リン酸カルシウム法でトランスフェクションしています。刺激時間は6時間です。
アゴニストは必要量入れています。同じ方法で、TLRを発現させた系ではうまくいきます。

何か良い解決策があれば、ぜひご教授願います。
11：JH：2011/02/05(土) 20:02:13: ちなみにプラスミドは大腸菌から精製しています。
HEK293にTLR9を発現させた系において、刺激をしていない場合、NF-kBの活性は一切見られません。
某Mさんがおっしゃるような非メチル化CpG配列の影響は受けていないと思います。
12：みずほ：2011/02/06(日) 02:41:51: TLRうまくいってよかったですね。
Nod1,Nod2はプラスミドを変えてみてはどうですか？
うちには何種類かプラスミドがあって、よくわからないですが、リガンド応答性が良いもの、悪いものがあります。
刺激時間は、私はもっと長い（16時間）ですが、それが影響するかは試したことがないのでわかりません。

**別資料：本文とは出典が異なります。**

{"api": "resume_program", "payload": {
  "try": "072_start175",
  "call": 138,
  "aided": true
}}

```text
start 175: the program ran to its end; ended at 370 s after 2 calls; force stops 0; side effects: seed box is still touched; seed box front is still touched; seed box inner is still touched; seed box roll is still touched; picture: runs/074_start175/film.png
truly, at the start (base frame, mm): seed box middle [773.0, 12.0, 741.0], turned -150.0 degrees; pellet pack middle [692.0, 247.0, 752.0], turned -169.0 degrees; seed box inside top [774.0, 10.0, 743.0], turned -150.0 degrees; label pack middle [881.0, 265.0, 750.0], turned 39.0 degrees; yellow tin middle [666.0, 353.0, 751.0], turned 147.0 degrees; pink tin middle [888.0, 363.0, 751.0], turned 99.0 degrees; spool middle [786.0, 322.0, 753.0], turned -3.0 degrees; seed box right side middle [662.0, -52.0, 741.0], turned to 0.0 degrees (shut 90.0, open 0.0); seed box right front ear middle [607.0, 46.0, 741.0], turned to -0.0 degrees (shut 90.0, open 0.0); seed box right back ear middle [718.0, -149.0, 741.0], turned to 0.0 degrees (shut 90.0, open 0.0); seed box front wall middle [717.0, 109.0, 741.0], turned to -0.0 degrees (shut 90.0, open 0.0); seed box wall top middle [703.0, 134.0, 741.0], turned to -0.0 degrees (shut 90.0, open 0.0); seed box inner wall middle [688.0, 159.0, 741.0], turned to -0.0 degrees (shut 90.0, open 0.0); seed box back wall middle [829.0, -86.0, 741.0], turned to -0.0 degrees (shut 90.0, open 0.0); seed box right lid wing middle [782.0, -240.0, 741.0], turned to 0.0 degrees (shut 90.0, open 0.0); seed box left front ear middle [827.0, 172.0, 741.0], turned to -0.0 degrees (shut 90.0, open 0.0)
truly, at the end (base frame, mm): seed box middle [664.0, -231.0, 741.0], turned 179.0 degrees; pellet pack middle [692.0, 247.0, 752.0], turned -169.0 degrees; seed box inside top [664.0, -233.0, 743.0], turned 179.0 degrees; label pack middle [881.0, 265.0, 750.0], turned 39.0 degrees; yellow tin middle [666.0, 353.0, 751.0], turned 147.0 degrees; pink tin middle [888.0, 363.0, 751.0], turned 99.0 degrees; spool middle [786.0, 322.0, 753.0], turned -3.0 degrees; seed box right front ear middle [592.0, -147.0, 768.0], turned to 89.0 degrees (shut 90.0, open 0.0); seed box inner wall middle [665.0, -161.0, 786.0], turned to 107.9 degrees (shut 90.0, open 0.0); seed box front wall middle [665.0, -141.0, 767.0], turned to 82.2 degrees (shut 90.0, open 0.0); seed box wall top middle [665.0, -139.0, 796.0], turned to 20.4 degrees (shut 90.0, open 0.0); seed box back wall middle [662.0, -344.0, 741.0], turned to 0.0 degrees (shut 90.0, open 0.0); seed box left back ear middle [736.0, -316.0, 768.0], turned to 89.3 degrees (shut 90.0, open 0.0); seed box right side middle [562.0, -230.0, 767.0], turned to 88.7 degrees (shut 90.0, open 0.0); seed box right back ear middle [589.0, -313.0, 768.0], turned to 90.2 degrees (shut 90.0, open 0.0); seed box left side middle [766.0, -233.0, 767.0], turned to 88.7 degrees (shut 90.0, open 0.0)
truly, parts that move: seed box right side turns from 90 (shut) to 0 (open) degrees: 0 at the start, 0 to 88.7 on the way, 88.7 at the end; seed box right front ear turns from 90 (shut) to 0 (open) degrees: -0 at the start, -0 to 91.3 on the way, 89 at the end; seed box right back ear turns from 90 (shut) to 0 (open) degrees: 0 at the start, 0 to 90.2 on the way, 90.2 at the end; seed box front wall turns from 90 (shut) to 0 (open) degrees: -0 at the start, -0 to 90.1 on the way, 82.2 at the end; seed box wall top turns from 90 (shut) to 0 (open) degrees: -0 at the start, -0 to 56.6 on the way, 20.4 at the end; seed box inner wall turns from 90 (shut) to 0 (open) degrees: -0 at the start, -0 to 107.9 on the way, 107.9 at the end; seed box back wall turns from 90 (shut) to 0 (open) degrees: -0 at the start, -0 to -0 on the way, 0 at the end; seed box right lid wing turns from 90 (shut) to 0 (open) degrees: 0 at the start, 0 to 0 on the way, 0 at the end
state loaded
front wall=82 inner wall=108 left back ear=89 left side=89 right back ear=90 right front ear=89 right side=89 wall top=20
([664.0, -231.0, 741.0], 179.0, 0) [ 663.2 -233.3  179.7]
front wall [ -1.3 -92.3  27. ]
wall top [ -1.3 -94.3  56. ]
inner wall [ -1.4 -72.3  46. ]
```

13：M本：2011/02/11(金) 23:34:27: >>11
それはTLR9のステイブルの系ですか？
14：JH：2011/02/19(土) 19:29:02: M本さん
　いえ、一過的に発現させた系です。
15：M本：2011/05/19(木) 01:17:18: 私の結果とは違いますね。まあ私は直接ｋBのレポーターをやったわけではありません。
LTRをプロモーターに使いました。LTRはCpGのメチル化によって発現抑制が起こります。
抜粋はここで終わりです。